It could be a soccer team or a cobla, but there are eleven publishing houses that each chose a unique book, in depth, published more than two years ago and that didn’t get the attention they deserved. The Comanegra publishing house invites them to the Fira del Llibre Únic for the second year, and it does so at its headquarters, the patio of the old Lehmann factory in Barcelona.
Joan Sala, director of Comanegra, affirms: “The editors complain about the dictatorship of novelties and this appointment is precisely to give value to the book in depth”. His publisher has chosen Secundaris, by Núria Cadenes, a book that narrates the summer of the Barcelona Olympic Games from Turó de la Peira, which was suffering the hardest moment of the aluminosis crisis.

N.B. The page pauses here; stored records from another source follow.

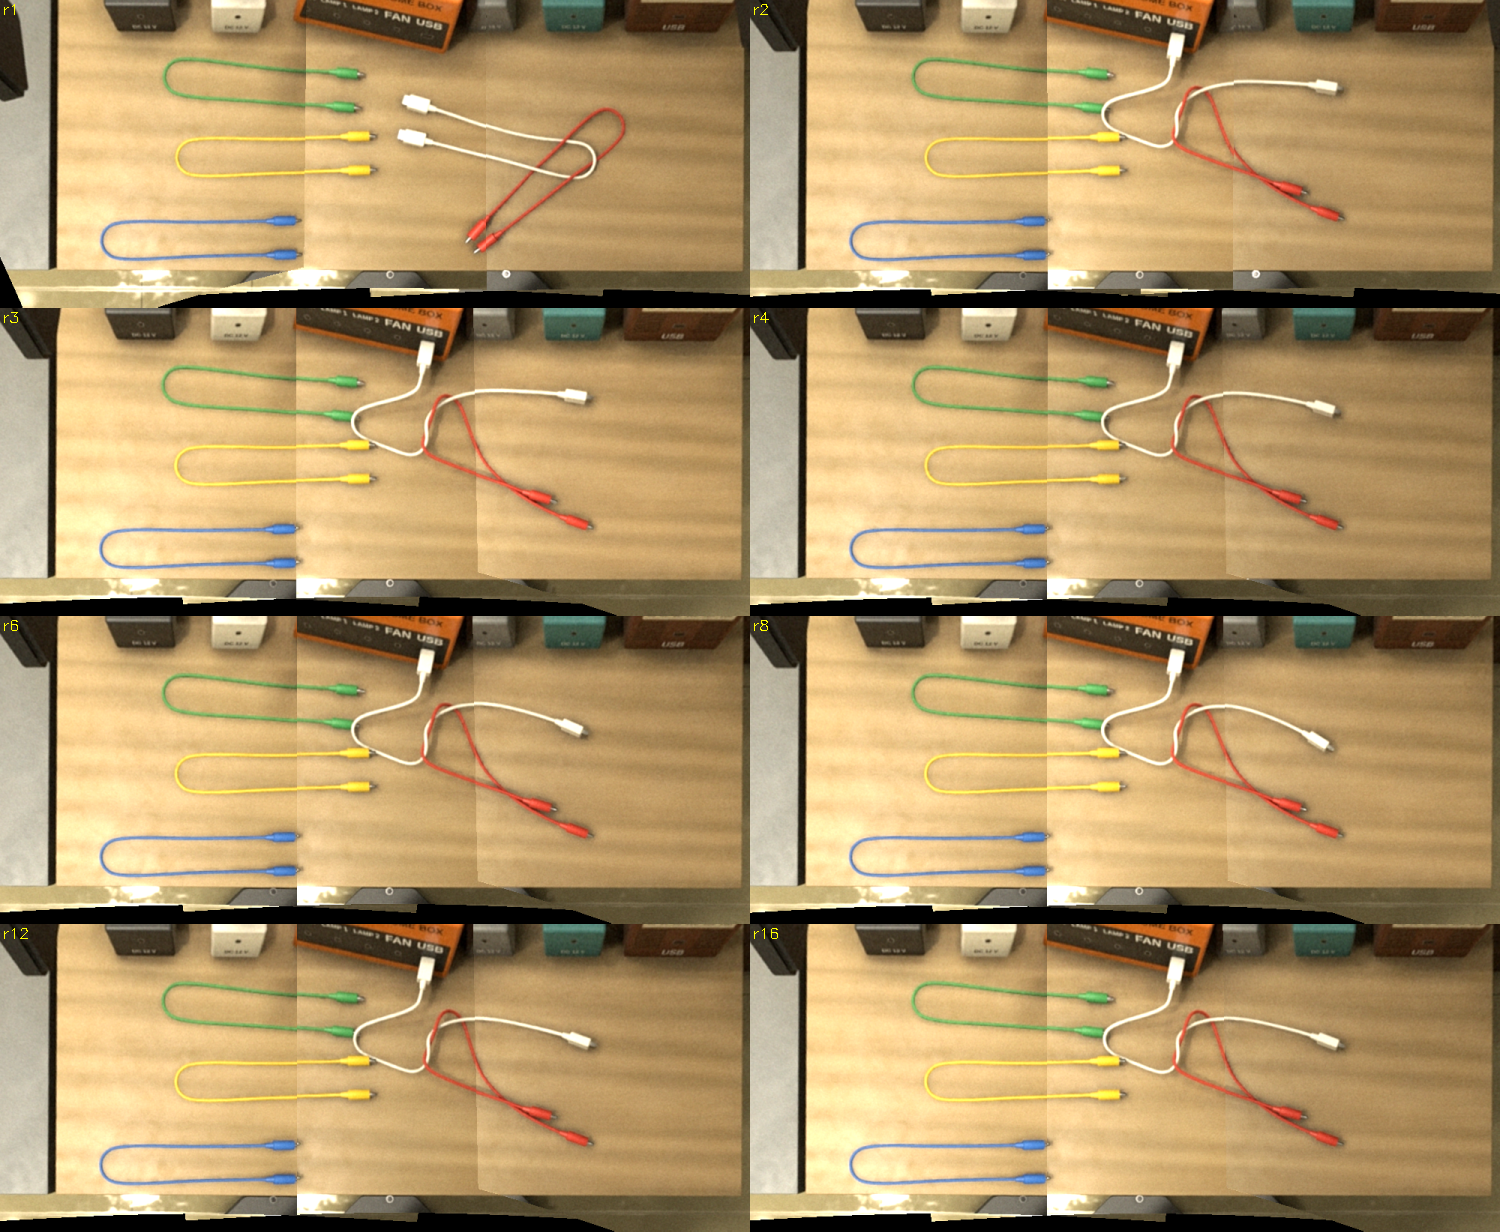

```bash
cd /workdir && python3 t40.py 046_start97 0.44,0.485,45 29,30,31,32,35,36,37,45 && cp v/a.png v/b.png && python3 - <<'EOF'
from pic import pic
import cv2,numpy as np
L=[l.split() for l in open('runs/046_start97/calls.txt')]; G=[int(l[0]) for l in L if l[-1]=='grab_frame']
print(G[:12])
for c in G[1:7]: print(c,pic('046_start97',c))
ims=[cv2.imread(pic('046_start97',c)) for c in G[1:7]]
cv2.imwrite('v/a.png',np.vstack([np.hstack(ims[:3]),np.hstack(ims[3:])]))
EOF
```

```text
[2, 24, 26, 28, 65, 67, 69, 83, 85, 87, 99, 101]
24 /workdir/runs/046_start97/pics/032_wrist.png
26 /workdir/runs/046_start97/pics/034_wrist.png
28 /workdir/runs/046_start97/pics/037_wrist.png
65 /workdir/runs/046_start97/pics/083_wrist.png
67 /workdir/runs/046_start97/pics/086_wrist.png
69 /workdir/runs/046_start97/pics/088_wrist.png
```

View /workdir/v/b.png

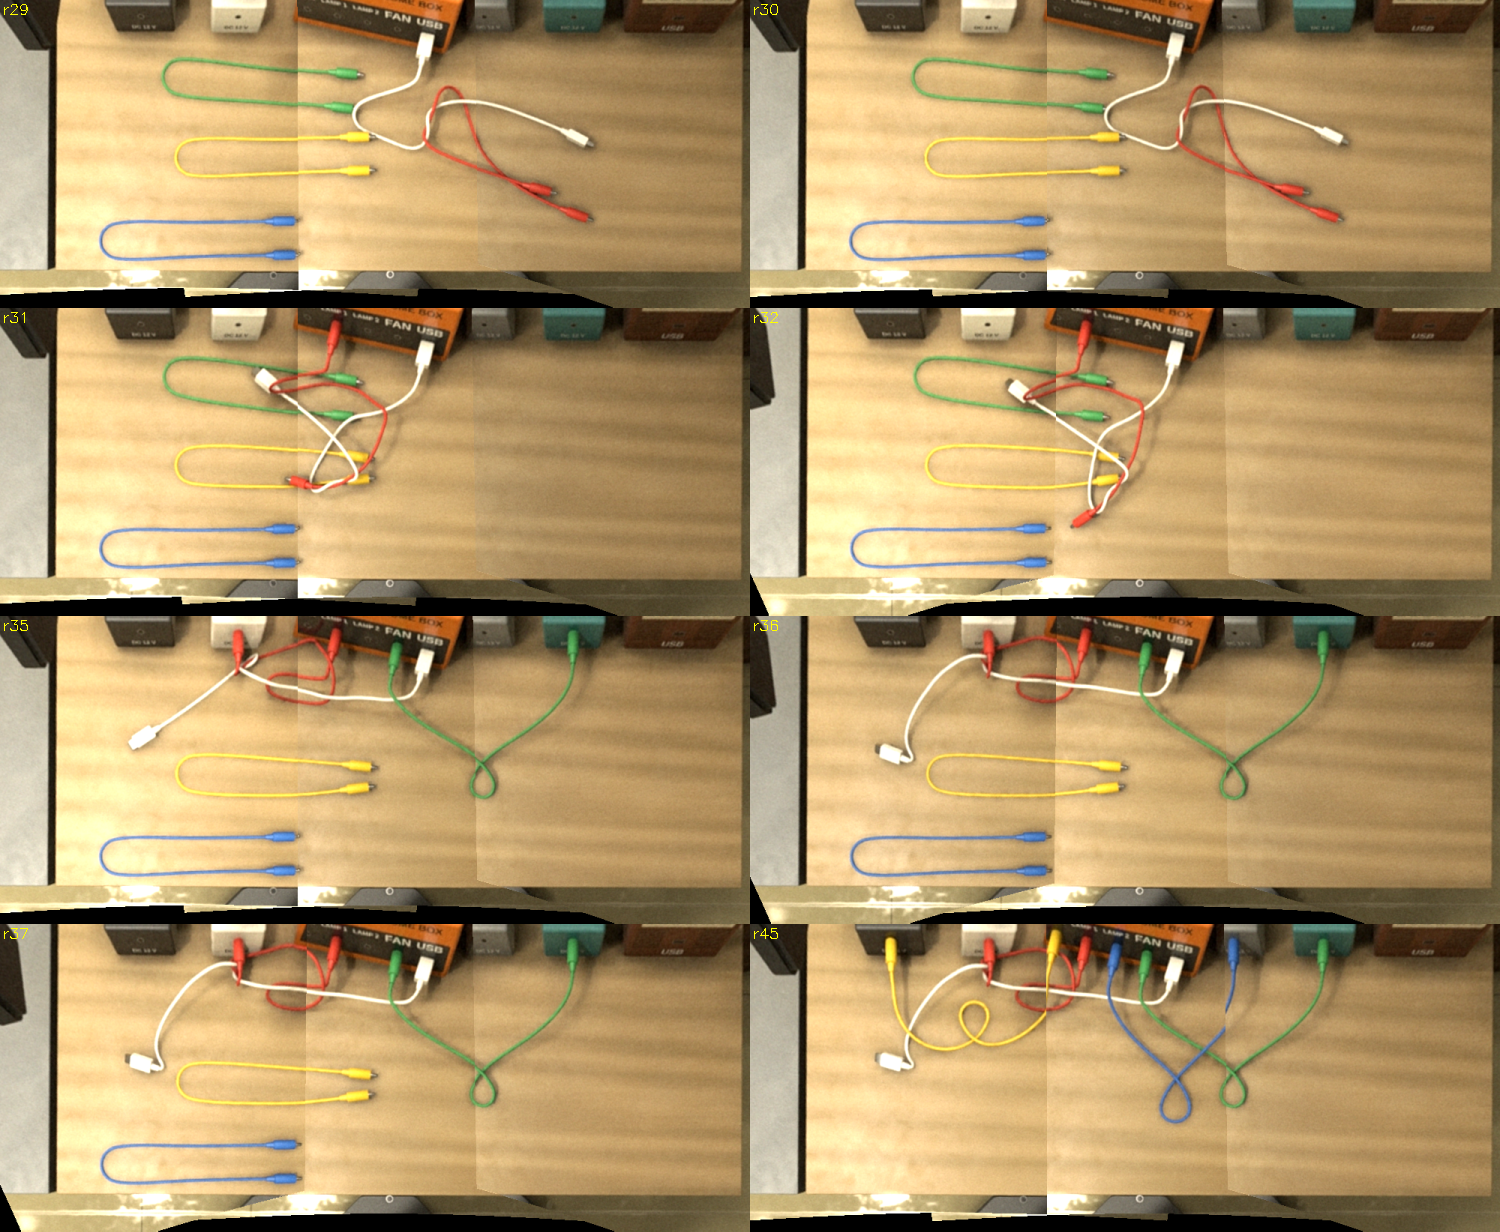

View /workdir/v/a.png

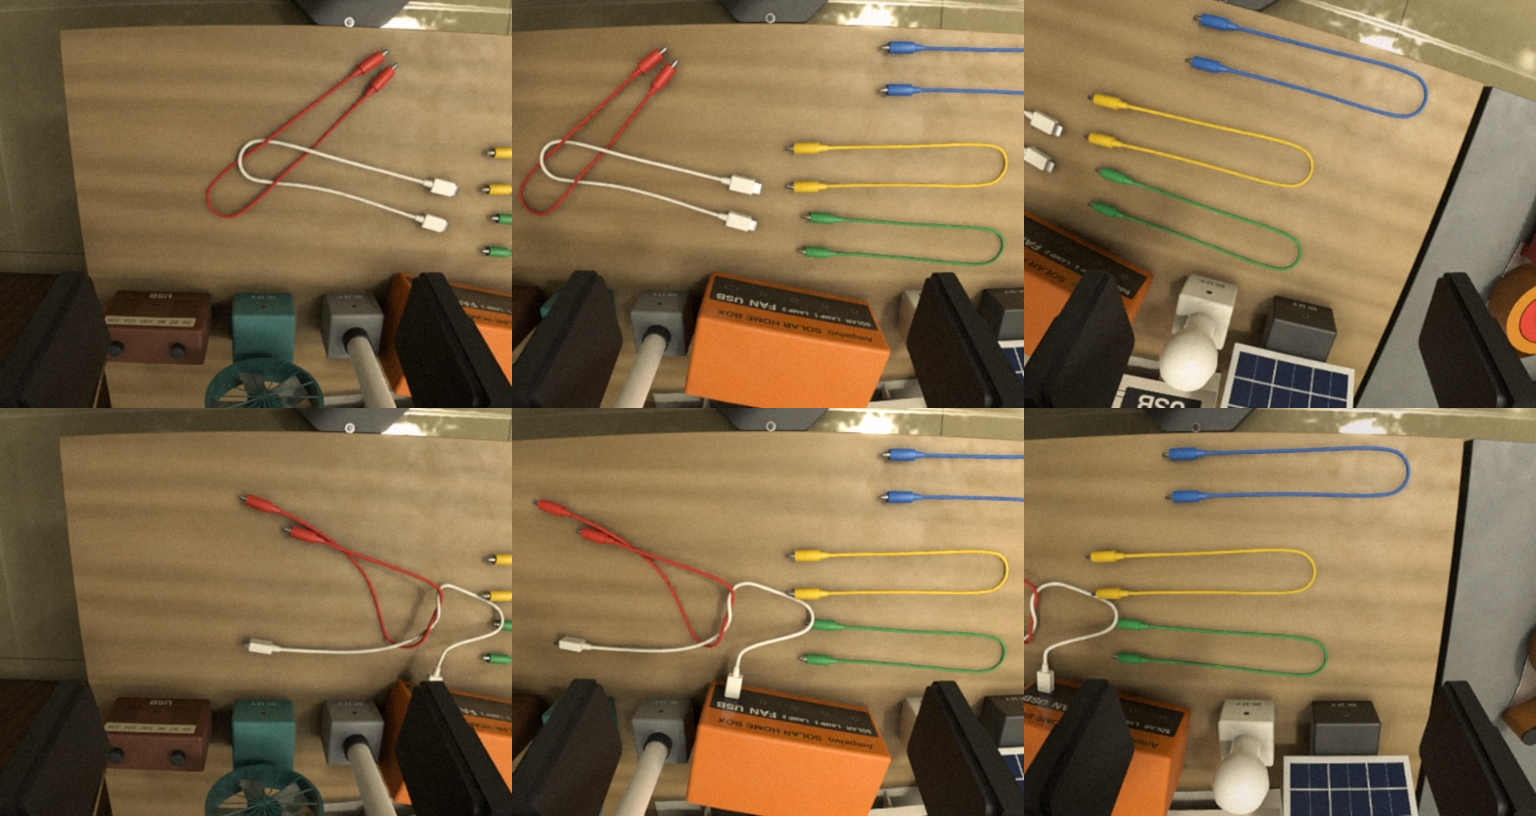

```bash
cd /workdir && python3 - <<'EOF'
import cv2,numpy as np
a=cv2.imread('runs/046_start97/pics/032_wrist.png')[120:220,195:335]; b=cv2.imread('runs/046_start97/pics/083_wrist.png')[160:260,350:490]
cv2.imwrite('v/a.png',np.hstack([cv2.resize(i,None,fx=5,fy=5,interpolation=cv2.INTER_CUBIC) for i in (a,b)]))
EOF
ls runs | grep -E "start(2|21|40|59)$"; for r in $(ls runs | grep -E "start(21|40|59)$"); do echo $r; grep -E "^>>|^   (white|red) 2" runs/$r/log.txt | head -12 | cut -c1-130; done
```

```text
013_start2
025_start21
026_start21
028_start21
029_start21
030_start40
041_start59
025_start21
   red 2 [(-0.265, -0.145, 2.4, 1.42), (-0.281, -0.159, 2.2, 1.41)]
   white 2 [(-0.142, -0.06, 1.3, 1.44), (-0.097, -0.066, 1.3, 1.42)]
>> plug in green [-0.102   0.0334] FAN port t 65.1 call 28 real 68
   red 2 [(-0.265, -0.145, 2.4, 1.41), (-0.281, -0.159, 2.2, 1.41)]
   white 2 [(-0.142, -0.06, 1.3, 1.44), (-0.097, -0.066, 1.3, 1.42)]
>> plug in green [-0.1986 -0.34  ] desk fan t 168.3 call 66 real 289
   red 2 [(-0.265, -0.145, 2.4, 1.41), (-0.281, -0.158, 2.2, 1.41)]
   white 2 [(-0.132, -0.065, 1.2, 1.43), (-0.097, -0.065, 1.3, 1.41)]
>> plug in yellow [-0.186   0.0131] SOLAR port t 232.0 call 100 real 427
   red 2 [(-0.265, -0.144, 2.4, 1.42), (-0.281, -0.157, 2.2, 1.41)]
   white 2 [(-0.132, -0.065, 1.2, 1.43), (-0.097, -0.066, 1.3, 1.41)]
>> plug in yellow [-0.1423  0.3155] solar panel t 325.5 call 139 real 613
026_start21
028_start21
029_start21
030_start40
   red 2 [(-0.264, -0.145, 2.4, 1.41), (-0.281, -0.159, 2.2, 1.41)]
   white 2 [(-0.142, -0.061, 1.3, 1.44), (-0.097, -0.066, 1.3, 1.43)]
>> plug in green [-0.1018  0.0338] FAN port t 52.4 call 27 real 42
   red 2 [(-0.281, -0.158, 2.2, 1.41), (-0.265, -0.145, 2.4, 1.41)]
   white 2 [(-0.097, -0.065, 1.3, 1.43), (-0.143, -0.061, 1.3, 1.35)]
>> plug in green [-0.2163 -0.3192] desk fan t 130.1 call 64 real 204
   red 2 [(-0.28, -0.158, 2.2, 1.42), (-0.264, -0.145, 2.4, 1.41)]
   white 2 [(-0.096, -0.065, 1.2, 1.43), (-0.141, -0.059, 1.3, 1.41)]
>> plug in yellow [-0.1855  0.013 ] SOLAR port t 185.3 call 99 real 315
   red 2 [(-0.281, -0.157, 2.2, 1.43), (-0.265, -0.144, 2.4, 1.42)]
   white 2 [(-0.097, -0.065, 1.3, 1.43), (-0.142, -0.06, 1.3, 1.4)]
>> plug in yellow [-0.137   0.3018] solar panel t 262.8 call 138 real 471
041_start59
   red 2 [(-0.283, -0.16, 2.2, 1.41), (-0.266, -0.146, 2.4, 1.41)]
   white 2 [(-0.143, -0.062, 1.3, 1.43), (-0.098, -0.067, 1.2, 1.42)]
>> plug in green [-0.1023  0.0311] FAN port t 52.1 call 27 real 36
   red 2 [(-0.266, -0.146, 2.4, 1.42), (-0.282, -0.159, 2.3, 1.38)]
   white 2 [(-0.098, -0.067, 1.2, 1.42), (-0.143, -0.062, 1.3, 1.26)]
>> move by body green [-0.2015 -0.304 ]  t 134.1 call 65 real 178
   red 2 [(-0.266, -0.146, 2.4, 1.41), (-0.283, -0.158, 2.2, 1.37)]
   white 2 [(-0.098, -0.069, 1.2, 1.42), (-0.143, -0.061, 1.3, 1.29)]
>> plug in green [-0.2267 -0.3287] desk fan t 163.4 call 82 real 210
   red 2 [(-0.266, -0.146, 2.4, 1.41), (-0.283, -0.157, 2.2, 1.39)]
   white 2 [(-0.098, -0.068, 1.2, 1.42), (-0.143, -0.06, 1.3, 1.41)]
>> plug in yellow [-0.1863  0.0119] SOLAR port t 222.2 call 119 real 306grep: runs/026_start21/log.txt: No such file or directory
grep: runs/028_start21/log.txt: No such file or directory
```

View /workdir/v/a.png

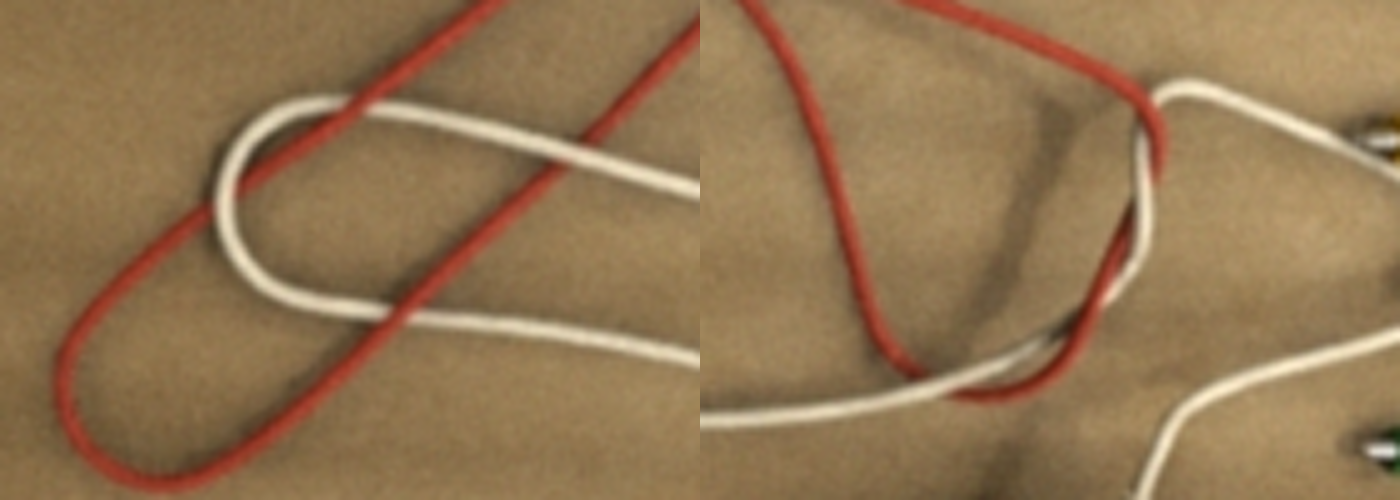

“Like this novel, the chosen books are also secondary, essential for everything to work,” says Alba Cayón, from Comanegra, the year the Games are 30 years old.
Anagrama presented Trace a perimeter, by Cesc Martínez, who also talks about secondary, marginalized people. “Each part of the book is like expanding the circle with a compass,” says publisher Isabel Obiols. Les Males Herbes levaron Tonight don’t talk to anyone, by Josep Sampere, “a scary horror novel,” says Ricard Planas.
The Minister of Culture, Miquel Iceta, visited the fair and greeted his sister, Núria, editor of L’Avenç, who had chosen La follia d’Almayer, the first novel by Joseph Conrad.
There were also Mr. Lambert, of Sempé (Blackie Books); Brother, by David Chariandy (The Other); All Sonnets, by Shakespeare (Adesiara); A Summer, by Francesc Parcerisas (Quaderns Crema); Lolly Willowes, by Sylvia Townsend Warner (Lowercase); Beer at the snooker club, Egyptian Waguih Ghali (Sakhalin); and Moses and Aaron, by Arnold Schönberg (Excerpt). More than 150 bookstores will sell them from Monday with the stamp that makes them unique.